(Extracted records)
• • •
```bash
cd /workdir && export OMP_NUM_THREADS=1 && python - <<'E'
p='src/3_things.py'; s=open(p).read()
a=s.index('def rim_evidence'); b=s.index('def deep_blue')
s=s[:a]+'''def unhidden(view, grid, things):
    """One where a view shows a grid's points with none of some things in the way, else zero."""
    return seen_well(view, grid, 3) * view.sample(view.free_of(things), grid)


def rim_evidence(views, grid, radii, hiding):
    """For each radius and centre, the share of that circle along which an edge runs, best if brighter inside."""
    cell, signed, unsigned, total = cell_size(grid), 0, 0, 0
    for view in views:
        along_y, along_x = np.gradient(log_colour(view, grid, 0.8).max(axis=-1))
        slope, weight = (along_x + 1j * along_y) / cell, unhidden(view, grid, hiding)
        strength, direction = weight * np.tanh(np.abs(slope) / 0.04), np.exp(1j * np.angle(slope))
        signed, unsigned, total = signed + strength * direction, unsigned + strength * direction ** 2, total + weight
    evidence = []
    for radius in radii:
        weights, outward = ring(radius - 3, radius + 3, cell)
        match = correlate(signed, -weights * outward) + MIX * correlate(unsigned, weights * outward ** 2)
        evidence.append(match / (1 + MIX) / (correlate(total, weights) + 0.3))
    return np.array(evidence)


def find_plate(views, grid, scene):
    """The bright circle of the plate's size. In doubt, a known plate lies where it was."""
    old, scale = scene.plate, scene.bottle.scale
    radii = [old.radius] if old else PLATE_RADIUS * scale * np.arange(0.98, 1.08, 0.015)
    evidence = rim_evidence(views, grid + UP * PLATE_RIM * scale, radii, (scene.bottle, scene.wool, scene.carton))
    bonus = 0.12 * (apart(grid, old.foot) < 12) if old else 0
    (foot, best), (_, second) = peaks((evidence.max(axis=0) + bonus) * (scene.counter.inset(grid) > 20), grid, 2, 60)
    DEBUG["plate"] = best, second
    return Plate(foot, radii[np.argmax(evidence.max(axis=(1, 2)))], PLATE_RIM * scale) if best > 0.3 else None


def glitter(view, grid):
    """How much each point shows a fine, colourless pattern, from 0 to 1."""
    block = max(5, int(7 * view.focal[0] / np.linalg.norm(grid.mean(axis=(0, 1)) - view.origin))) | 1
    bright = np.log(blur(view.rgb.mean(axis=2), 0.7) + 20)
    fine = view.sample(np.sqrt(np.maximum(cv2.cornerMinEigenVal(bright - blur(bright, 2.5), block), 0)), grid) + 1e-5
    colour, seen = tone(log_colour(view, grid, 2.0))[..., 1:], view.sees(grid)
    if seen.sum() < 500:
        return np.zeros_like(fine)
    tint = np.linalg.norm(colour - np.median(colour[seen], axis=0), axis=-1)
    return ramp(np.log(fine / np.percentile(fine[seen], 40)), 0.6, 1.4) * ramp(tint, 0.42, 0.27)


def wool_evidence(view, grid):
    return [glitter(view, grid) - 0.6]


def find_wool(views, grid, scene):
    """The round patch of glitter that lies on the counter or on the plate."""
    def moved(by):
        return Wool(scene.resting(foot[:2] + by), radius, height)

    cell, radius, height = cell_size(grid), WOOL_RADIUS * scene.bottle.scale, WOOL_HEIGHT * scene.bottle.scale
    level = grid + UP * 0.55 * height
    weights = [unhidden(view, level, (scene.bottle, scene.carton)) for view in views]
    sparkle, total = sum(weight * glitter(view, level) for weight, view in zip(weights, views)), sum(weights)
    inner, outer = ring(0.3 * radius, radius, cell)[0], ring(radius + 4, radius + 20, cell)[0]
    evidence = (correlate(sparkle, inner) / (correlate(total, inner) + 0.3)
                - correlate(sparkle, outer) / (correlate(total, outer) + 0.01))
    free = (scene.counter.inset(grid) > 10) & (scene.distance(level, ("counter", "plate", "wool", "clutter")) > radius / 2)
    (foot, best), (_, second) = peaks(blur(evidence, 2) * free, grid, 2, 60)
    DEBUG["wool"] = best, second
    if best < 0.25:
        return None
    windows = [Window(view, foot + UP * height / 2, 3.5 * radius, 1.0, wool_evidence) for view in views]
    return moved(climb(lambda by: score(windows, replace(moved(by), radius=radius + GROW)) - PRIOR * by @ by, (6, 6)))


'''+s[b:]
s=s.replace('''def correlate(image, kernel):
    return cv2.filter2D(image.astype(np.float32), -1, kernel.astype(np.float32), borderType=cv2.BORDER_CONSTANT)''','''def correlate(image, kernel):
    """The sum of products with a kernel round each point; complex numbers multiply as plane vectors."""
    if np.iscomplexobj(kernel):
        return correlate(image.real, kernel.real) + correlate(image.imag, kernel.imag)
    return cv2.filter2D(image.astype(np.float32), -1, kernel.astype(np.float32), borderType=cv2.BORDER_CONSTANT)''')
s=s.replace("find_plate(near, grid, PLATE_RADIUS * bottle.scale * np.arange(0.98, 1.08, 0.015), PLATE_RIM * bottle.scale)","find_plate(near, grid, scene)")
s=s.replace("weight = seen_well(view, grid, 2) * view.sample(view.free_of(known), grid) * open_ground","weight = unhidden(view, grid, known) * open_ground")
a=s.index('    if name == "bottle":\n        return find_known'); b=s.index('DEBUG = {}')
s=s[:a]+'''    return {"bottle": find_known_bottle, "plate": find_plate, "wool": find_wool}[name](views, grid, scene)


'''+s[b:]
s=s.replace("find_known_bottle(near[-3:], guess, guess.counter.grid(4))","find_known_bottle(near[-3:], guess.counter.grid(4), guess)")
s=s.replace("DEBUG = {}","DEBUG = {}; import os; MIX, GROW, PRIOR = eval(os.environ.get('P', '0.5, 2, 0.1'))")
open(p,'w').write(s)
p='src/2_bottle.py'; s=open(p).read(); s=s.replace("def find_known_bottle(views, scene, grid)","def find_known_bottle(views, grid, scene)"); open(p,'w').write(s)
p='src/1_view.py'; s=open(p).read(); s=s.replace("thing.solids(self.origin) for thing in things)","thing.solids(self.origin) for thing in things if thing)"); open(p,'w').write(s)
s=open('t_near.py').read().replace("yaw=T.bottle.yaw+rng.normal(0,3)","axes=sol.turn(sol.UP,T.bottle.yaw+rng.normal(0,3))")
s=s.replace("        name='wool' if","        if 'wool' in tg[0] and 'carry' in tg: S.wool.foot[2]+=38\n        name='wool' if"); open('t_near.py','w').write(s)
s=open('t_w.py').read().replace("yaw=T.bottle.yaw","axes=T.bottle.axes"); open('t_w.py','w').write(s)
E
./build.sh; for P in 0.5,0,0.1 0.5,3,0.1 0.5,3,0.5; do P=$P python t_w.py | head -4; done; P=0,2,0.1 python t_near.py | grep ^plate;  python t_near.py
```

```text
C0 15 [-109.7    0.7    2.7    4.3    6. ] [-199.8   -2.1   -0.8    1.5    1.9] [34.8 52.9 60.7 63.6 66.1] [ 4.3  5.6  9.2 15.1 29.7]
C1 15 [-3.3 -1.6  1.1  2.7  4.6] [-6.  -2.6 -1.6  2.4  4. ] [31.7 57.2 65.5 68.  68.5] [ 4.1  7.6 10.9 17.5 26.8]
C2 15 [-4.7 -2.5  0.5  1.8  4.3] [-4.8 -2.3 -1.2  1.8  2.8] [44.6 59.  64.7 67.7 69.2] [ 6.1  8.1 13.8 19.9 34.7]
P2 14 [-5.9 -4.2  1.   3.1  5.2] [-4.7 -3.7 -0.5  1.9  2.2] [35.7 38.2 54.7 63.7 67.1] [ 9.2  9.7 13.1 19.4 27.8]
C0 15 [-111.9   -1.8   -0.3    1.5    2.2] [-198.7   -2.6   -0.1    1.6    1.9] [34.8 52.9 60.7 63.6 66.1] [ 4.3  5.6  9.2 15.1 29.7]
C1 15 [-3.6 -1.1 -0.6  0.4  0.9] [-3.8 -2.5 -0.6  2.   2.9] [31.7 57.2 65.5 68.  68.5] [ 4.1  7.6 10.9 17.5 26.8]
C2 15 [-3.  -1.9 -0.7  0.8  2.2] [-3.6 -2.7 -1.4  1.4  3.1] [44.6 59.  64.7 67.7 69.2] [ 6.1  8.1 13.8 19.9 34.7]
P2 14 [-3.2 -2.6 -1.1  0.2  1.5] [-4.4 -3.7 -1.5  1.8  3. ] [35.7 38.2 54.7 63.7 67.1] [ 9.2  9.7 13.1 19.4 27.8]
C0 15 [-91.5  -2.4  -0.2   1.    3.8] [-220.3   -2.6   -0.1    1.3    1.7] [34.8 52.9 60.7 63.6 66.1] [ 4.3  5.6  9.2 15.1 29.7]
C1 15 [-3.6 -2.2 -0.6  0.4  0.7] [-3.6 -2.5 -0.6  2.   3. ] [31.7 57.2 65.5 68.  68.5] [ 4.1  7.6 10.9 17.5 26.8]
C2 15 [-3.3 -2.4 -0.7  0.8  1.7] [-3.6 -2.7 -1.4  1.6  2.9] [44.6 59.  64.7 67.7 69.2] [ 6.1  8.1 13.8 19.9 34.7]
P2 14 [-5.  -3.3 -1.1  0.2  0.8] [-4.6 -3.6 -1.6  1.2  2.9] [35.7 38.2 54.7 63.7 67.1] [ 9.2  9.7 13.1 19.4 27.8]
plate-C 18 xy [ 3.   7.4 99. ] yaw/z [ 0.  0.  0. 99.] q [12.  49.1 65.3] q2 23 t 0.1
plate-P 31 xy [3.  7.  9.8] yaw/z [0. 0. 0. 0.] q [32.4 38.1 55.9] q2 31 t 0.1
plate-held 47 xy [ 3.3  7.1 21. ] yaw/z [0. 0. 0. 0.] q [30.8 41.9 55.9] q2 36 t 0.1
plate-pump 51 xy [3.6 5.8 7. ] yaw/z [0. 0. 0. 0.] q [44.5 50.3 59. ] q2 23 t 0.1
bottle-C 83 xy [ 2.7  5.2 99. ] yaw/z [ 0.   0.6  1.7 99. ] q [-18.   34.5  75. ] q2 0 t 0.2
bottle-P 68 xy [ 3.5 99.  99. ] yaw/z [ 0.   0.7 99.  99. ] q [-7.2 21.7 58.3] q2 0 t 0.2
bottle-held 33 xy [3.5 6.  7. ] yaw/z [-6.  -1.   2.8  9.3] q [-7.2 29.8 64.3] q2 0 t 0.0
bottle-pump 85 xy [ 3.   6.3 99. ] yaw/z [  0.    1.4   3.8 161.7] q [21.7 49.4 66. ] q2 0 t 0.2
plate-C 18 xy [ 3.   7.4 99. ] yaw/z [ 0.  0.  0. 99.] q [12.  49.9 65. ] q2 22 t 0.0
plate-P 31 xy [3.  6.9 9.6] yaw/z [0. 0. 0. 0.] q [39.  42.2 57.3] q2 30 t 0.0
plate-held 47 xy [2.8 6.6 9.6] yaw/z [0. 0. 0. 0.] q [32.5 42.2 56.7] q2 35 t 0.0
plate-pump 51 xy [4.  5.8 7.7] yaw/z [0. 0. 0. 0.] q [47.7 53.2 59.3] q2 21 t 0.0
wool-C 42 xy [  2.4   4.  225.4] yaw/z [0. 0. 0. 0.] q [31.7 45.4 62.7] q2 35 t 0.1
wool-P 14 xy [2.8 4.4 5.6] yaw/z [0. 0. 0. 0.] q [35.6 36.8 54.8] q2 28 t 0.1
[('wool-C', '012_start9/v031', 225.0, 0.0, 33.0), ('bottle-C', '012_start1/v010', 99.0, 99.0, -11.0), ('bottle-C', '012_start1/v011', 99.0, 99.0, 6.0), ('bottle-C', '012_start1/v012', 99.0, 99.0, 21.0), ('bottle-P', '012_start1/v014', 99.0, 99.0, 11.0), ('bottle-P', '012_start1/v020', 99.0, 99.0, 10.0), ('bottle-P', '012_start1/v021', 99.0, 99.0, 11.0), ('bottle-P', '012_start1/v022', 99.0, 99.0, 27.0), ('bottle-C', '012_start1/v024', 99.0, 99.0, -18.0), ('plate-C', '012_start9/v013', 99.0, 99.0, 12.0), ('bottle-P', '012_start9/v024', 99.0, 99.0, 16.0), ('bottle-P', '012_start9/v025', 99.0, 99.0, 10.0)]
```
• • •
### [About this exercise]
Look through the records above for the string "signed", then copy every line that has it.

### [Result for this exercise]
    cell, signed, unsigned, total = cell_size(grid), 0, 0, 0
        signed, unsigned, total = signed + strength * direction, unsigned + strength * direction ** 2, total + weight
        match = correlate(signed, -weights * outward) + MIX * correlate(unsigned, weights * outward ** 2)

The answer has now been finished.